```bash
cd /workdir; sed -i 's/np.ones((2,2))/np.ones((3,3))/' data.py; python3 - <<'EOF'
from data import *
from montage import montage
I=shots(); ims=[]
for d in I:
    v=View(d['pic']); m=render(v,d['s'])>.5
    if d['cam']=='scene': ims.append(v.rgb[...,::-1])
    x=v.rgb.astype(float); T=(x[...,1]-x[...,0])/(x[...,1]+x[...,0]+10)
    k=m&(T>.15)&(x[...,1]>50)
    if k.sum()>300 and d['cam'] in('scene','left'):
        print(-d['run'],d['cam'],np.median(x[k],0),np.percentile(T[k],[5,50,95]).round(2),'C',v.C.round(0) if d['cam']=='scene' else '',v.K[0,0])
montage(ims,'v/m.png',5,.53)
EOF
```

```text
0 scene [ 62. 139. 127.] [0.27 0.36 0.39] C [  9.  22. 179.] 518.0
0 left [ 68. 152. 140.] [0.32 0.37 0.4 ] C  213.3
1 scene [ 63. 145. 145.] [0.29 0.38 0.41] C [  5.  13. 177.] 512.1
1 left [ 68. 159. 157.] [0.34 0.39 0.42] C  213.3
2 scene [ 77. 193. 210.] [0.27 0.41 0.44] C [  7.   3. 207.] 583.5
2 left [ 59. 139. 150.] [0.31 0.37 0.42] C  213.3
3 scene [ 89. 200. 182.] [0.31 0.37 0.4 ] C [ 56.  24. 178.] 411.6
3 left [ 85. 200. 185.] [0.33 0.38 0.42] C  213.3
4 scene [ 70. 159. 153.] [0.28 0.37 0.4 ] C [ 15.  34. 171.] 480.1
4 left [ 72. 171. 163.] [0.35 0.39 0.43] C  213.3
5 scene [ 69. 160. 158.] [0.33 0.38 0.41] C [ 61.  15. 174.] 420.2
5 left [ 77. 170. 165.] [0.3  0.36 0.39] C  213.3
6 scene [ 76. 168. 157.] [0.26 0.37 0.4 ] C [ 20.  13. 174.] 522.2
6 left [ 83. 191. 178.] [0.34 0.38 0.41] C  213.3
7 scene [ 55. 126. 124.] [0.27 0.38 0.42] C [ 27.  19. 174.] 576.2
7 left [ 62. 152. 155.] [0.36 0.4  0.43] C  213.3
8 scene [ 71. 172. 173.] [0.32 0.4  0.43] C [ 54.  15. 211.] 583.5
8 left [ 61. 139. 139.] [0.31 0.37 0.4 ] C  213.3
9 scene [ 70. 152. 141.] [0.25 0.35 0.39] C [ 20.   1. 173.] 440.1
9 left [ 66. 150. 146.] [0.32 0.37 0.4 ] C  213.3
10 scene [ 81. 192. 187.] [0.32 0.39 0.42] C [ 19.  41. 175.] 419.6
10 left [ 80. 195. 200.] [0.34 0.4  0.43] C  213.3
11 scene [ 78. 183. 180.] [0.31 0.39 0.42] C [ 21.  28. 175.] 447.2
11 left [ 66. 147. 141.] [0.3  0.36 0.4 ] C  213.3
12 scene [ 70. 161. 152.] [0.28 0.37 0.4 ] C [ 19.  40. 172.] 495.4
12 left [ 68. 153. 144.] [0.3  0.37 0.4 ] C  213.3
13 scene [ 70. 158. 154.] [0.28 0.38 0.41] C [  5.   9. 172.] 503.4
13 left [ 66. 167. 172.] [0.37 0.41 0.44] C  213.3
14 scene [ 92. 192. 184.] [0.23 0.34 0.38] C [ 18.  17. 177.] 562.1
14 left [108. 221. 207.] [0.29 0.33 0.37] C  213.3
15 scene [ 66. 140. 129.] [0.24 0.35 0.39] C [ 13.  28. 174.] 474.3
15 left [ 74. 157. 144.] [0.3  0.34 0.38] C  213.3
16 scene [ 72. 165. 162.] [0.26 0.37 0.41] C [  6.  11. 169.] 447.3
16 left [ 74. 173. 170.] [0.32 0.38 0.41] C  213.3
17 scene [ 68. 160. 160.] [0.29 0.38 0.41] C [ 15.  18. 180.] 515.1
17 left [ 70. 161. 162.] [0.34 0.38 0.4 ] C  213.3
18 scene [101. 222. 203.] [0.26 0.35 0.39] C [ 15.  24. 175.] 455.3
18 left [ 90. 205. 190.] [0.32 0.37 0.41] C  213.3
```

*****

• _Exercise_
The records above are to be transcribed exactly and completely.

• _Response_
```bash
cd /workdir; sed -i 's/np.ones((2,2))/np.ones((3,3))/' data.py; python3 - <<'EOF'
from data import *
from montage import montage
I=shots(); ims=[]
for d in I:
    v=View(d['pic']); m=render(v,d['s'])>.5
    if d['cam']=='scene': ims.append(v.rgb[...,::-1])
    x=v.rgb.astype(float); T=(x[...,1]-x[...,0])/(x[...,1]+x[...,0]+10)
    k=m&(T>.15)&(x[...,1]>50)
    if k.sum()>300 and d['cam'] in('scene','left'):
        print(-d['run'],d['cam'],np.median(x[k],0),np.percentile(T[k],[5,50,95]).round(2),'C',v.C.round(0) if d['cam']=='scene' else '',v.K[0,0])
montage(ims,'v/m.png',5,.53)
EOF
```

```text
0 scene [ 62. 139. 127.] [0.27 0.36 0.39] C [  9.  22. 179.] 518.0
0 left [ 68. 152. 140.] [0.32 0.37 0.4 ] C  213.3
1 scene [ 63. 145. 145.] [0.29 0.38 0.41] C [  5.  13. 177.] 512.1
1 left [ 68. 159. 157.] [0.34 0.39 0.42] C  213.3
2 scene [ 77. 193. 210.] [0.27 0.41 0.44] C [  7.   3. 207.] 583.5
2 left [ 59. 139. 150.] [0.31 0.37 0.42] C  213.3
3 scene [ 89. 200. 182.] [0.31 0.37 0.4 ] C [ 56.  24. 178.] 411.6
3 left [ 85. 200. 185.] [0.33 0.38 0.42] C  213.3
4 scene [ 70. 159. 153.] [0.28 0.37 0.4 ] C [ 15.  34. 171.] 480.1
4 left [ 72. 171. 163.] [0.35 0.39 0.43] C  213.3
5 scene [ 69. 160. 158.] [0.33 0.38 0.41] C [ 61.  15. 174.] 420.2
5 left [ 77. 170. 165.] [0.3  0.36 0.39] C  213.3
6 scene [ 76. 168. 157.] [0.26 0.37 0.4 ] C [ 20.  13. 174.] 522.2
6 left [ 83. 191. 178.] [0.34 0.38 0.41] C  213.3
7 scene [ 55. 126. 124.] [0.27 0.38 0.42] C [ 27.  19. 174.] 576.2
7 left [ 62. 152. 155.] [0.36 0.4  0.43] C  213.3
8 scene [ 71. 172. 173.] [0.32 0.4  0.43] C [ 54.  15. 211.] 583.5
8 left [ 61. 139. 139.] [0.31 0.37 0.4 ] C  213.3
9 scene [ 70. 152. 141.] [0.25 0.35 0.39] C [ 20.   1. 173.] 440.1
9 left [ 66. 150. 146.] [0.32 0.37 0.4 ] C  213.3
10 scene [ 81. 192. 187.] [0.32 0.39 0.42] C [ 19.  41. 175.] 419.6
10 left [ 80. 195. 200.] [0.34 0.4  0.43] C  213.3
11 scene [ 78. 183. 180.] [0.31 0.39 0.42] C [ 21.  28. 175.] 447.2
11 left [ 66. 147. 141.] [0.3  0.36 0.4 ] C  213.3
12 scene [ 70. 161. 152.] [0.28 0.37 0.4 ] C [ 19.  40. 172.] 495.4
12 left [ 68. 153. 144.] [0.3  0.37 0.4 ] C  213.3
13 scene [ 70. 158. 154.] [0.28 0.38 0.41] C [  5.   9. 172.] 503.4
13 left [ 66. 167. 172.] [0.37 0.41 0.44] C  213.3
14 scene [ 92. 192. 184.] [0.23 0.34 0.38] C [ 18.  17. 177.] 562.1
14 left [108. 221. 207.] [0.29 0.33 0.37] C  213.3
15 scene [ 66. 140. 129.] [0.24 0.35 0.39] C [ 13.  28. 174.] 474.3
15 left [ 74. 157. 144.] [0.3  0.34 0.38] C  213.3
16 scene [ 72. 165. 162.] [0.26 0.37 0.41] C [  6.  11. 169.] 447.3
16 left [ 74. 173. 170.] [0.32 0.38 0.41] C  213.3
17 scene [ 68. 160. 160.] [0.29 0.38 0.41] C [ 15.  18. 180.] 515.1
17 left [ 70. 161. 162.] [0.34 0.38 0.4 ] C  213.3
18 scene [101. 222. 203.] [0.26 0.35 0.39] C [ 15.  24. 175.] 455.3
18 left [ 90. 205. 190.] [0.32 0.37 0.41] C  213.3
```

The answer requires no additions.